Dia mengatakan, pada tahun anggaran 2012, Banggar DPRD meminta pemkot agar berani menargetkan PAD mencapai Rp300 miliar atau naik 50 persen dari tahun anggaran 2011.
Meski estimasi pencapaian target PAD yang disusun Dinas Pendapatan Daerah (Dispenda) Kota Balikpapan hanya sebesar Rp262 miliar.
“PAD Balikpapan tahun 2012 ditargetkan Rp300 miliar, Pemkot harus berani,” kata politisi Partai Golkar ini.

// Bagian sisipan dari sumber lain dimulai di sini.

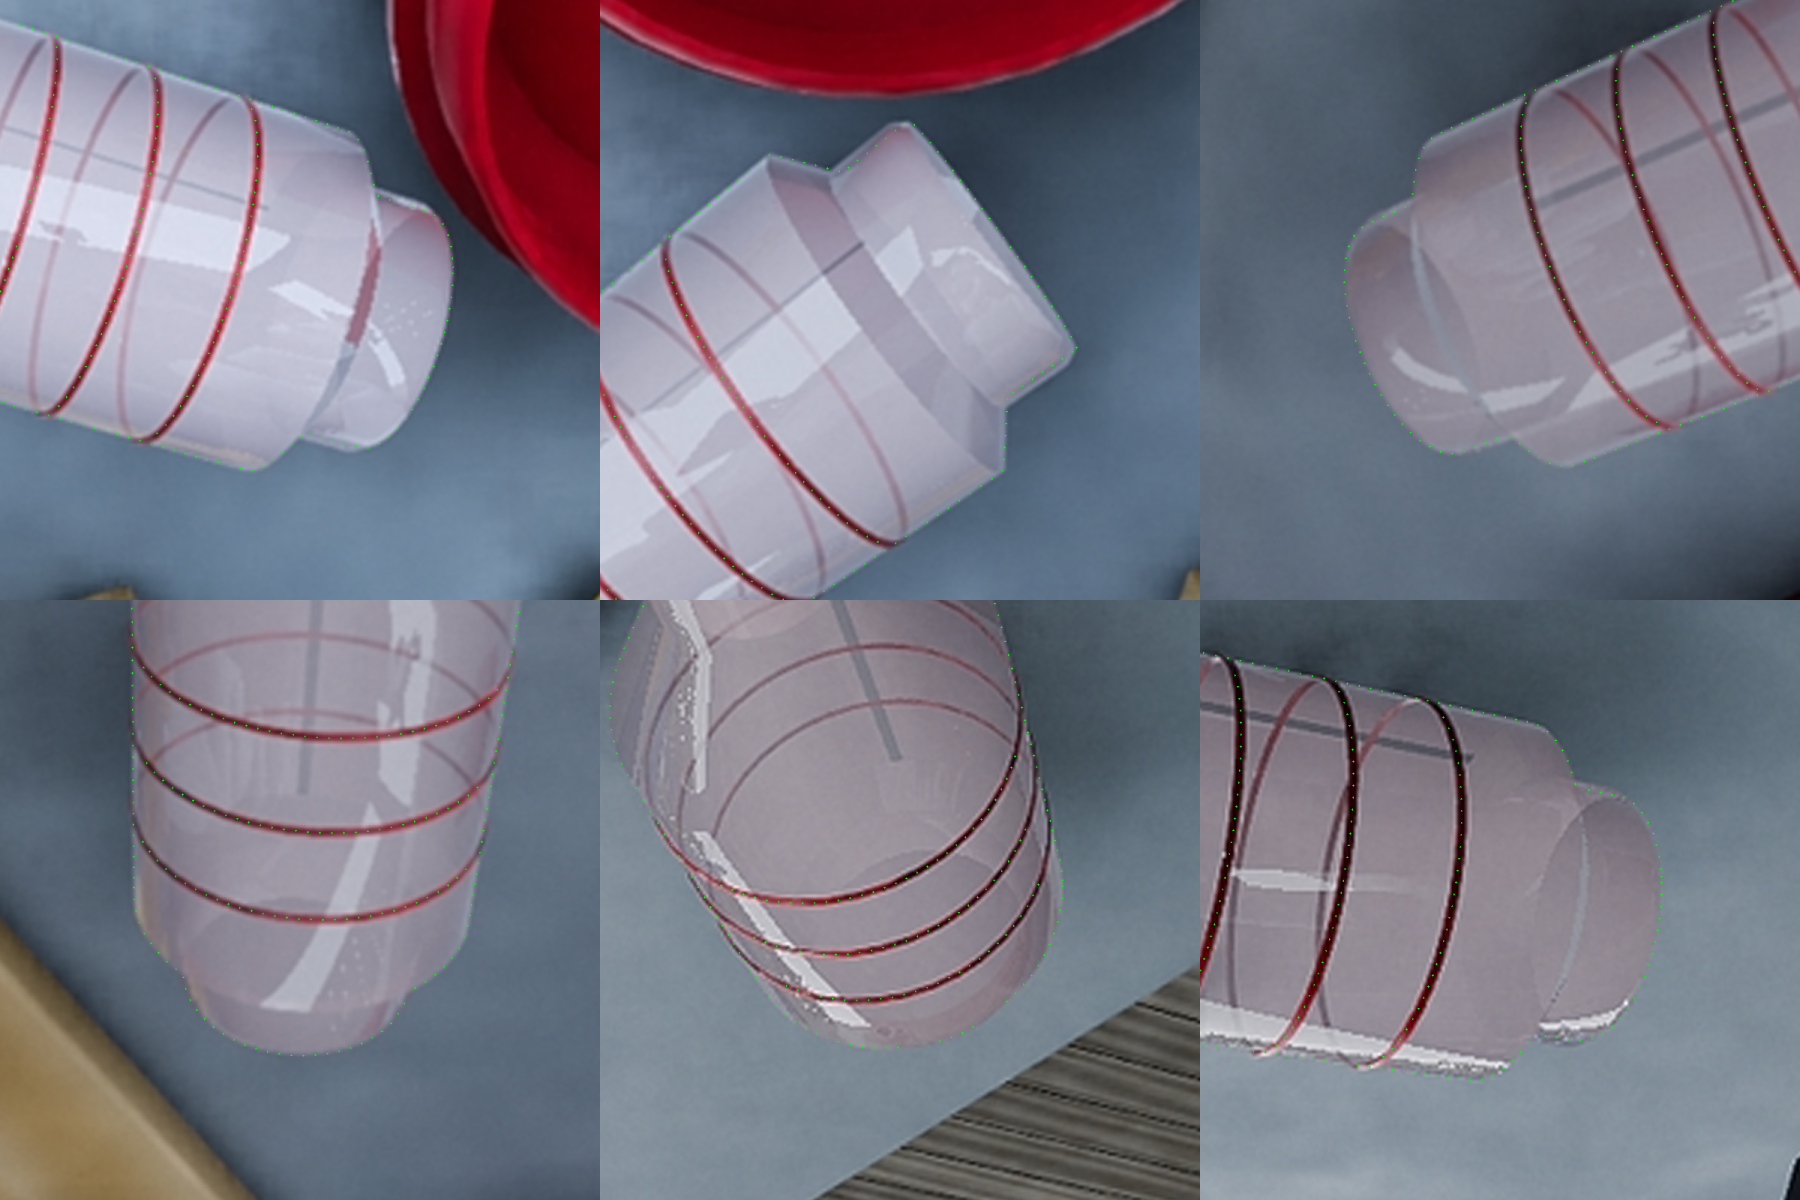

Insentif ini diharapkan dapat memacu kerja SKPD jauh lebih baik dalam pencapaian target kerja, sehingga PAD yang ditentukan secara keseluruhan dapat dicapai. “Tentu ini baru pemikiran, responnya ada dipiminan dan pihak eksekutif. Supaya SKPD juga semakin terdorong atau termotivasi menggali PAD,” usulnya.
Dukungan disampaikan Ketua DPRD, Andi Burhanuddin Solong. Dia menilai insentif bisa diberikan, bahkan jauh lebih besar dari yan diterapkan Palembang. “Itu bagus memang, Rp10 juta cukup aja ya? Kalau perlu Rp25 juta satu bulan. Tapi nanti dicari dulu konsederan hukumnya, sesuai aturan yang ada,” tutur ABS-akrabnya disapa.
Sementara itu, Dinas Pertanian Kelautan dan Perikanan (DPKP) Kota Balikpapan hanya berani menargetkan Rp1,4 miliar. Pajak tersebut diperoleh dari sarang burung wallet, yakni sekitar Rp1,2 miliar dan pajak rumah potong hewan Rp400 juta.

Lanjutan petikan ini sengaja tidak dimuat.